Установилась рутина совместной работы Хокинга и его аспиранта Уитта. Сначала Хокинг объяснял свою идею “научно” и убеждался, что в такой форме ее не поймут. Затем он вместе с Уиттом подыскивал аналогию – не первую попавшуюся, им требовалось точное соответствие. Поиски точных аналогий порой выливались в затяжной спор. К тому же Хокинг не сразу определился, насколько пространными должны быть объяснения. Быть может, сложные вопросы лучше “залакировать” и больше не трогать? Не запутают ли дополнительные объяснения читателя? Но в итоге Хокинг дал много подробных объяснений.
Его редактор в Bantam,
Питер Гуззарди, не был физиком и действовал просто: если он чего-то не понимает, это нужно переписать. Как и коллеги Хокинга, и его ученики, Гуззарди пенял на манеру Хокинга переноситься от одной идеи к другой и приходить к ошеломительным выводам в наивной уверенности, что ясные ему связи очевидны всем.

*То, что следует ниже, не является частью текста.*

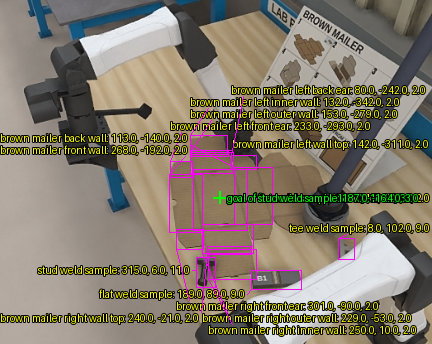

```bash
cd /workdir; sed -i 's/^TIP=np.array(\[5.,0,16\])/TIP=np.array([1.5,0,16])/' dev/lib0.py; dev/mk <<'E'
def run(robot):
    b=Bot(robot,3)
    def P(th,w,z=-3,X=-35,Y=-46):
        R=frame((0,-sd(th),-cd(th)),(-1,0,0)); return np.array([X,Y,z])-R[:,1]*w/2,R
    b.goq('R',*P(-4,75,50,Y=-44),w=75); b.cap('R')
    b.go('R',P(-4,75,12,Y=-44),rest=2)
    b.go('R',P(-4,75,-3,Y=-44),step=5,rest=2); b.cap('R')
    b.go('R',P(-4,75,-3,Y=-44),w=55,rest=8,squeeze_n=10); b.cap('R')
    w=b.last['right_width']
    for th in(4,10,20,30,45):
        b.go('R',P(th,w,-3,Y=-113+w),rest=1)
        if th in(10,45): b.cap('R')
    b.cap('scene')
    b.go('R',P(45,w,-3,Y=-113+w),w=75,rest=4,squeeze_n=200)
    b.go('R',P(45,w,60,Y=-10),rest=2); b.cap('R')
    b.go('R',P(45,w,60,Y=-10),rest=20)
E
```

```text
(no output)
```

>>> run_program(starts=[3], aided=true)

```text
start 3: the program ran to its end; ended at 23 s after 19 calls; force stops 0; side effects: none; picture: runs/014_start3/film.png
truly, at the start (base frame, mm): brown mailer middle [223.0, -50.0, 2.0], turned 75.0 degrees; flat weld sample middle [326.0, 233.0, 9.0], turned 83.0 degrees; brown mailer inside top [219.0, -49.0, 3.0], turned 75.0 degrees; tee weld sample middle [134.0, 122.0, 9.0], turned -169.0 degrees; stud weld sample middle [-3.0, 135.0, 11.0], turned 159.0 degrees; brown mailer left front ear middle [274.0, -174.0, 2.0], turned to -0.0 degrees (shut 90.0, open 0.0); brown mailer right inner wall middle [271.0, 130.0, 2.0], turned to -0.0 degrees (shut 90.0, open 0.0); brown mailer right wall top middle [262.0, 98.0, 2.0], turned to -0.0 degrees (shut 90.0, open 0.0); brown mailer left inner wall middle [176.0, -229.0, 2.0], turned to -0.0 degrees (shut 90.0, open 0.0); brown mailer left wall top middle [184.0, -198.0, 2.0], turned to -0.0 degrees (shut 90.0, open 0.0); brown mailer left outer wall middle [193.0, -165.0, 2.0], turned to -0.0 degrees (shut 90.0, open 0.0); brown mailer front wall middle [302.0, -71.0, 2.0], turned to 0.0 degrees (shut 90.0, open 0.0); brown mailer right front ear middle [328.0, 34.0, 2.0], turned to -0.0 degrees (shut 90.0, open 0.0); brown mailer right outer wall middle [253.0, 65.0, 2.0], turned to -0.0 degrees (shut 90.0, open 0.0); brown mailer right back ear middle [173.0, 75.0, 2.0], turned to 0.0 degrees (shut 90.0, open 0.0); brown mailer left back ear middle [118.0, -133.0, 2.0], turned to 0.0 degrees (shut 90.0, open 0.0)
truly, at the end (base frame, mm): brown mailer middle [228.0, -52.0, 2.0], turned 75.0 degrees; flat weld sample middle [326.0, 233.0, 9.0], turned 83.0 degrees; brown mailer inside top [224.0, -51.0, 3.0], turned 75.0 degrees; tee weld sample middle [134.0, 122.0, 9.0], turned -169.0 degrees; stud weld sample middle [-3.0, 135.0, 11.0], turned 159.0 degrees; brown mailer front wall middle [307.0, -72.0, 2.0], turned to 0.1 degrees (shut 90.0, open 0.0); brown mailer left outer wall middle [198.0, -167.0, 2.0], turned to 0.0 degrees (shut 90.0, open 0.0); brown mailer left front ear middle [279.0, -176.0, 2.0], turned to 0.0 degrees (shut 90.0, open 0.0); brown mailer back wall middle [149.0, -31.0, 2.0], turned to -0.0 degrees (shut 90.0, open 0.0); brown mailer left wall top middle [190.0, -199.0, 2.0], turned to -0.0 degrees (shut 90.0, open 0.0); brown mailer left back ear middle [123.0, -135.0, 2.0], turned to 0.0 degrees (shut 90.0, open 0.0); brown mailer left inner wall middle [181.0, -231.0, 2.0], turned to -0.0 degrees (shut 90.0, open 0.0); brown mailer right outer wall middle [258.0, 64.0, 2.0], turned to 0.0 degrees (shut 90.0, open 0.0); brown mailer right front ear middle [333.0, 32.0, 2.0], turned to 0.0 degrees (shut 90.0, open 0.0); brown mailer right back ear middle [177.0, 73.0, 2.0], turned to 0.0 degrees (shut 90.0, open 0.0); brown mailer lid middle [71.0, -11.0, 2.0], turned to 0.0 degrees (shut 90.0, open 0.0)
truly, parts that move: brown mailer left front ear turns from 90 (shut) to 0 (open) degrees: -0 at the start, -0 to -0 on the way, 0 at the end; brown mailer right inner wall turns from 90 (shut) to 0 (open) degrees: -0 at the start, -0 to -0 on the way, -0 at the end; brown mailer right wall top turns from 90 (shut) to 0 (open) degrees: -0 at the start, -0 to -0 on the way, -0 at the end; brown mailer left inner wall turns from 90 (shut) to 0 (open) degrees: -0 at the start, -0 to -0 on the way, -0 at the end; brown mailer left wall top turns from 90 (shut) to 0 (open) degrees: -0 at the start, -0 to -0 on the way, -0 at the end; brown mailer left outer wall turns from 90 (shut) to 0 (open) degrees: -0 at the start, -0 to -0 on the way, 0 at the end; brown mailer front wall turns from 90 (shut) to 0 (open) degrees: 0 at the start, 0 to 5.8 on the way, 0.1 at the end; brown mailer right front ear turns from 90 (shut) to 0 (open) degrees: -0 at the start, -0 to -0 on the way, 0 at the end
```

Дело было не только в необходимости вложить как можно больше смысла в небольшое количество слов – причина глубже, и коллеги Хокинга временами бывали вынуждены следить за куда более головокружительным полетом мысли, чем в этой книге, которую редактировал Питер Гуззарди. Порой, говорит Уитт, Стивен заявлял ему: то или это так, “потому что я понял”. Ни доказательств, ни объяснений, как он пришел к такому выводу. Брайан проводил вычисления и иногда пытался переубедить Хокинга, но тот упорствовал. Хорошенько подумав над вопросом и еще раз его обсудив, Брайан в итоге понимал, что Стивен был прав. “Его интуиция куда надежнее моей математики. Одно из ключевых свойств его разума: думать не пошагово, а проскочить все вычисления и одним махом добраться до выводов”[221]. Но редактор Гуззарди никак не мог допустить скачков мысли в популярной книге. Порой Стивену казалось, что он уже все разобъяснил, а Гуззарди все равно недоумевал. В какой-то момент издательство тактично намекнуло, что можно было бы обратиться к опытному автору и поручить ему написать книгу от имени Хокинга. Стивен категорически отверг это предложение. Процесс редактирования занял чудовищно много времени. Очередную переписанную набело главу Гуззарди возвращал с новым списком вопросов и возражений. Хокинг выходил из себя, но в итоге признавал, что редактор был прав. “В результате книга получилась”, – сказал он[222].Редакторы из Cambridge University Press,
отказавшиеся работать с Хокингом над этим проектом, предупреждали его: каждое уравнение вдвое снижает объем продаж. Гуззарди придерживался того же мнения. В конце концов Хокинг оставил лишь одно уравнение, знаменитую формулу Эйнштейна E=mc2. И в вопросе с названием победу тоже одержал Гуззарди. У Хокинга эпитет “краткая” вызывал сомнения, но Гуззарди заверил его, что название очень хорошее, с юмором. К мнению редактора прислушались: книгу было решено озаглавить “Краткая история времени”. Второй вариант удалось закончить к весне 1987-го – понадобился почти год работы.К тому времени Хокинг уже вернулся и к основной своей работе, продолжал исследования, получал все новые награды. В октябре 1986 года его пригласили в Папскую академию наук, все семейство Хокингов удостоилось аудиенции у папы. Хокинг стал первым лауреатом медали Пола Дирака, присуждавшейся Институтом физики. В июне и июле 1987 года, освободившись от работы над “Краткой историей времени”, Хокинг принял активное участие в кембриджской конференции, посвященной трехсотлетию опубликования “Математических начал” Исаака Ньютона, одной из величайших книг в истории науки. Хокинг, вместе с Вернером Израэлем, стал вдохновителем этой встречи: они уговорили ведущих ученых из разных областей науки, связанных с гравитацией, написать статьи и собрали интереснейший том “Триста лет всемирного тяготения”[223]
.Перед выходом “Краткой истории времени” в свет, ранней весной 1988 года, сигнальный экземпляр отослали Дону Пейджу с просьбой написать рецензию для журнала Nature.
К ужасу Пейджа, в книге обнаружилось множество ошибок – фотографии и рисунки не на своих местах, с неправильными подписями. Пейдж в панике позвонил в Bantam. Издательство приняло решение отозвать и уничтожить весь тираж. Затем принялись второпях исправлять все изъяны, чтобы успеть к апрелю, к запланированной американской публикации. У Пейджа сохранился редкий экземпляр первого неудачного тиража. Наверное, такой уникум стоит теперь недешево.